Elizabeth Buchanan (April 16, 1767 - May 14, 1833) was the mother of 15th U.S. President James Buchanan.

==Biography==
Elizabeth Speer was born on April 16, 1767 on her father's farm in Lancaster County, Pennsylvania. She was the only daughter of Mary and James Speer, but had four older brothers. She was of Scotch-Irish descent; James Speer, an emigrant from Scotland, had moved with Mary to Pennsylvania in 1756. Sometime during Elizabeth's youth the family moved to a plot between Chambersburg and Gettysburg, Pennsylvania. Mary Patterson died when Elizabeth was young; Elizabeth became the one henceforth responsible for housework.

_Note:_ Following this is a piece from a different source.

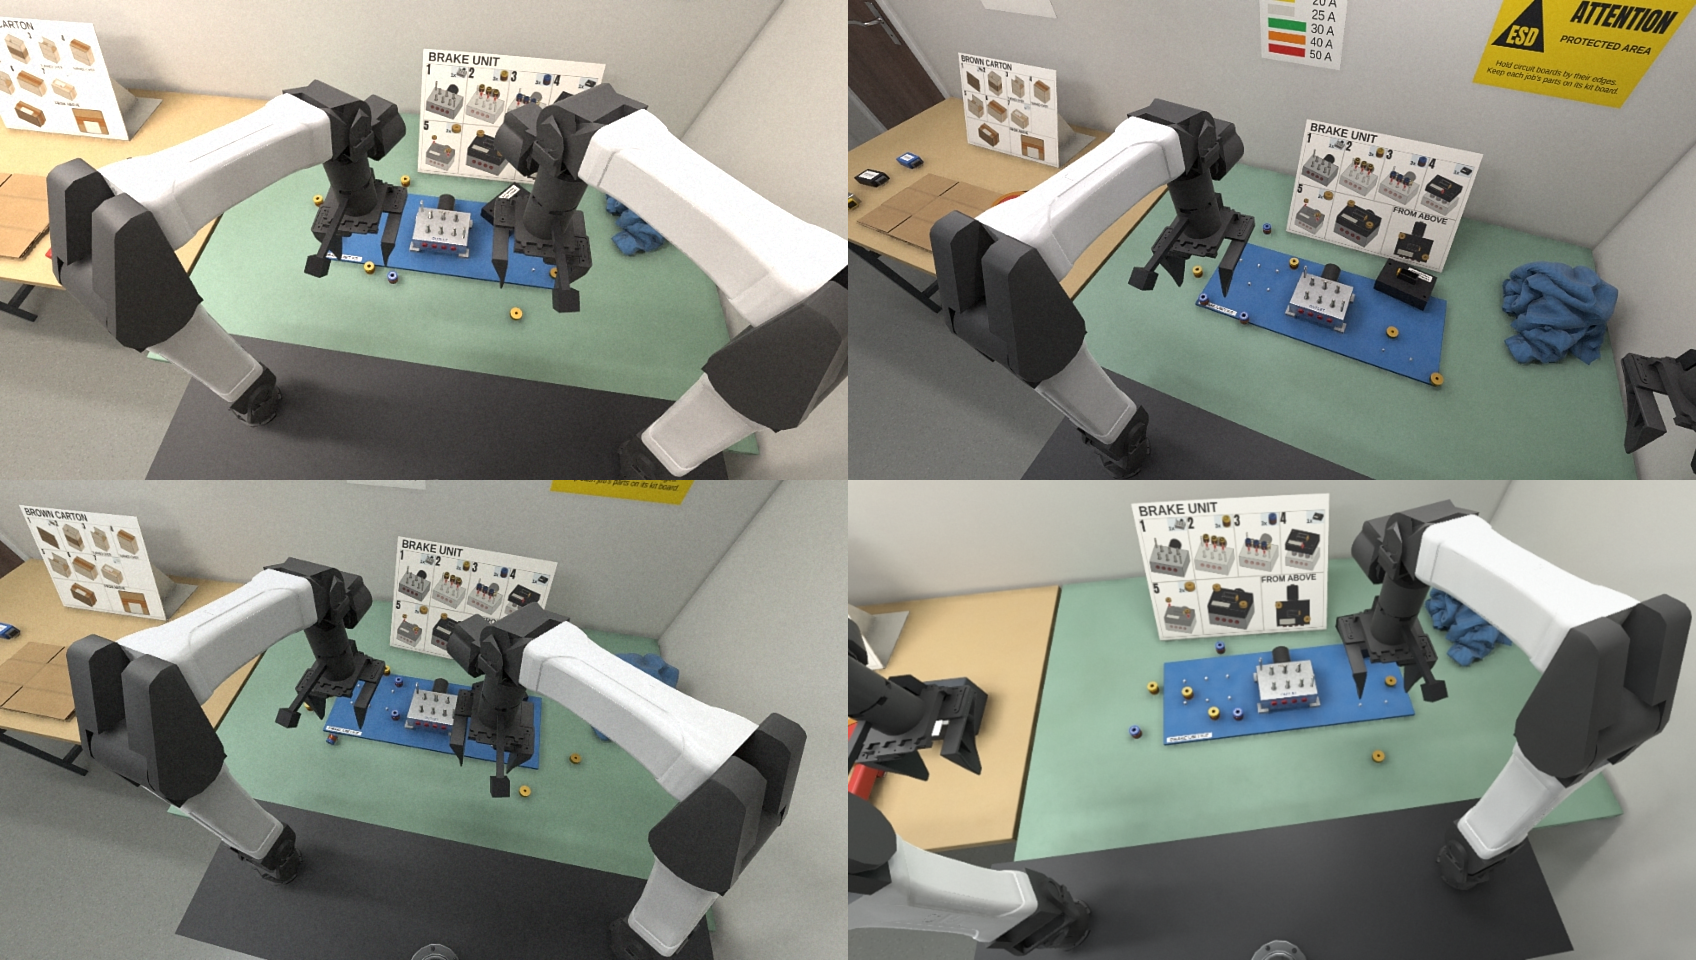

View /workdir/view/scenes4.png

Circa 1783 she met and fell in love with James Buchanan Sr., a local tavern keeper's nephew. They married at the Upper West Conococheage Church in Mercersburg, Pennsylvania on April 16, 1788, whereupon she moved into his home at his trading post in Cove Gap. The couple had eleven children (five sons and six daughters), eight of whom survived to adulthood; including James and Jane, the mother of first lady Harriet Lane. The first child, Mary, died in 1791 aged two, causing Elizabeth to lavish her affection on James, who had been born shortly before Mary's death; thus he was, until a brother was born when he was fourteen, the family's favorite. In 1796, James Buchanan Sr. moved the family into a house he built near Mercersburg, out of which he ran a shop.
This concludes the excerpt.